Bupati Subandi Luncurkan Gerakan ASN Sadar Pajak: ASN Sidoarjo Wajib Jadi Contoh
January 14, 2026 09:32 PM

SURYA.CO.ID, SIDOARJO - Bupati Sidoarjo, Subandi, resmi meluncurkan Gerakan ASN Sadar Pajak sebagai upaya memperkuat kemandirian fiskal daerah. 

Dalam agenda yang digelar pada Rabu (14/1/2026) ini, Subandi menekankan agar seluruh Aparatur Sipil Negara (ASN) di lingkungan Pemerintah Kabupaten (Pemkab) Sidoarjo, Jawa Timur (Jatim), memberikan teladan nyata kepada masyarakat dalam hal kepatuhan membayar pajak daerah.

Bupati Subandi mengajak para pegawainya untuk menyelesaikan kewajiban perpajakan, khususnya Pajak Bumi dan Bangunan Perdesaan dan Perkotaan (PBB-P2), jauh sebelum jatuh tempo.

ASN Sebagai Garda Terdepan Kepatuhan

Menurut Subandi, posisi ASN sebagai pelayan publik menuntut integritas yang tinggi, termasuk dalam urusan perpajakan. 

Kepatuhan ASN, dinilai akan menjadi stimulus bagi warga Sidoarjo lainnya untuk turut aktif berkontribusi.

"ASN harus bisa menjadi contoh bagi masyarakat. Makanya, kami mengajak mereka untuk membayar pajak lebih awal tanpa menunggu jatuh tempo pembayaran. Ini adalah wujud nyata bakti ASN dalam membangun Kabupaten Sidoarjo," tegas Bupati Subandi di sela kampanye tersebut.

Pajak Sebagai Instrumen Utama Pembangunan

Kemandirian fiskal Kabupaten Sidoarjo sangat bergantung pada perolehan pajak daerah.
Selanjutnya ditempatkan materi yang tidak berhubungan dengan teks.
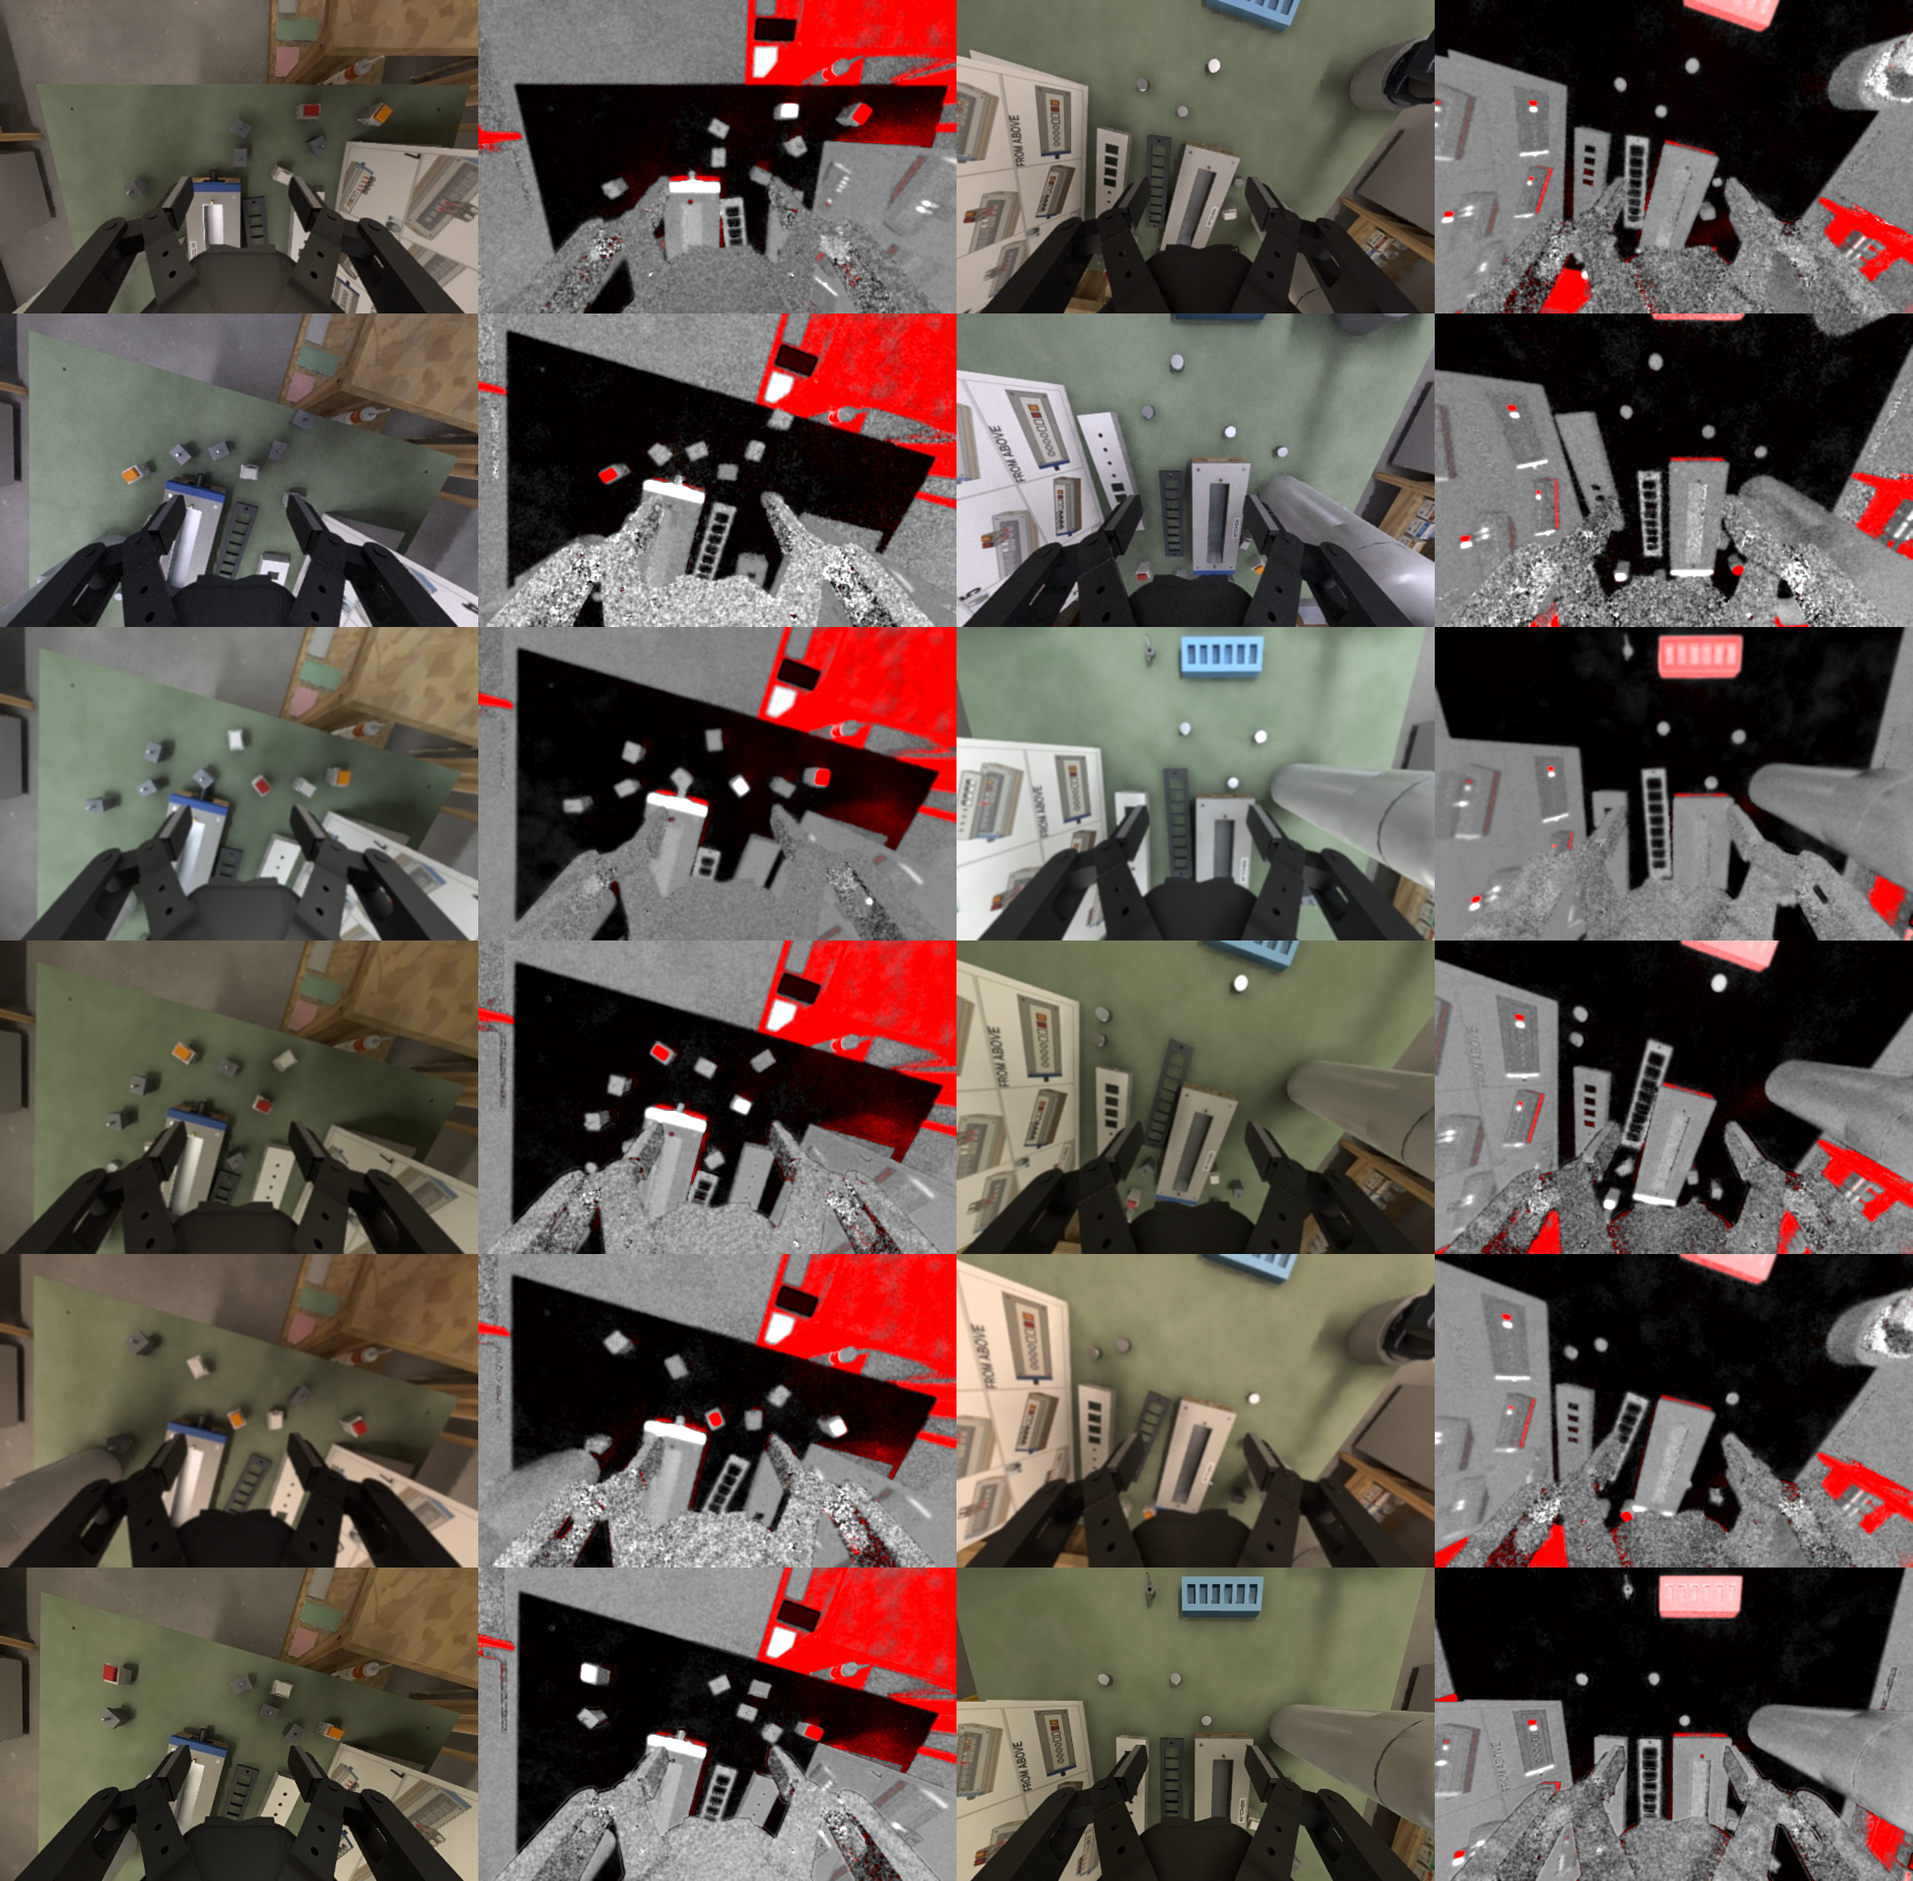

Subandi menjelaskan bahwa pajak merupakan modal utama pemerintah untuk mendanai berbagai sektor vital, mulai dari pembangunan infrastruktur, fasilitas kesehatan, hingga peningkatan mutu pendidikan.

"Pajak daerah adalah instrumen kunci kemandirian fiskal daerah. Tanpa partisipasi aktif dari seluruh pihak, percepatan pembangunan di Sidoarjo akan sulit tercapai secara maksimal," tambahnya.

Kemudahan Lewat Digitalisasi: Bayar Pajak via Ponsel

Untuk mendukung gerakan ini, Pemkab Sidoarjo telah menerapkan digitalisasi sistem pembayaran pajak daerah secara menyeluruh. 

Kini, masyarakat Sidoarjo tidak perlu lagi mengantre di kantor pelayanan pajak, karena transaksi dapat dilakukan secara daring.

"Semua serba digital. Pembayaran pajak daerah saat ini sangat mudah, bisa melalui ponsel menggunakan QRIS atau Virtual Account. Prosesnya lebih cepat, mudah, dan transparan," ujar Subandi.

Dengan kemudahan akses tersebut, diharapkan tidak ada lagi alasan bagi ASN maupun masyarakat umum untuk menunda pembayaran pajak. 

Langkah tersebut, dipandang sebagai salah satu strategi efektif untuk meningkatkan Pendapatan Asli Daerah (PAD) di awal tahun anggaran 2026.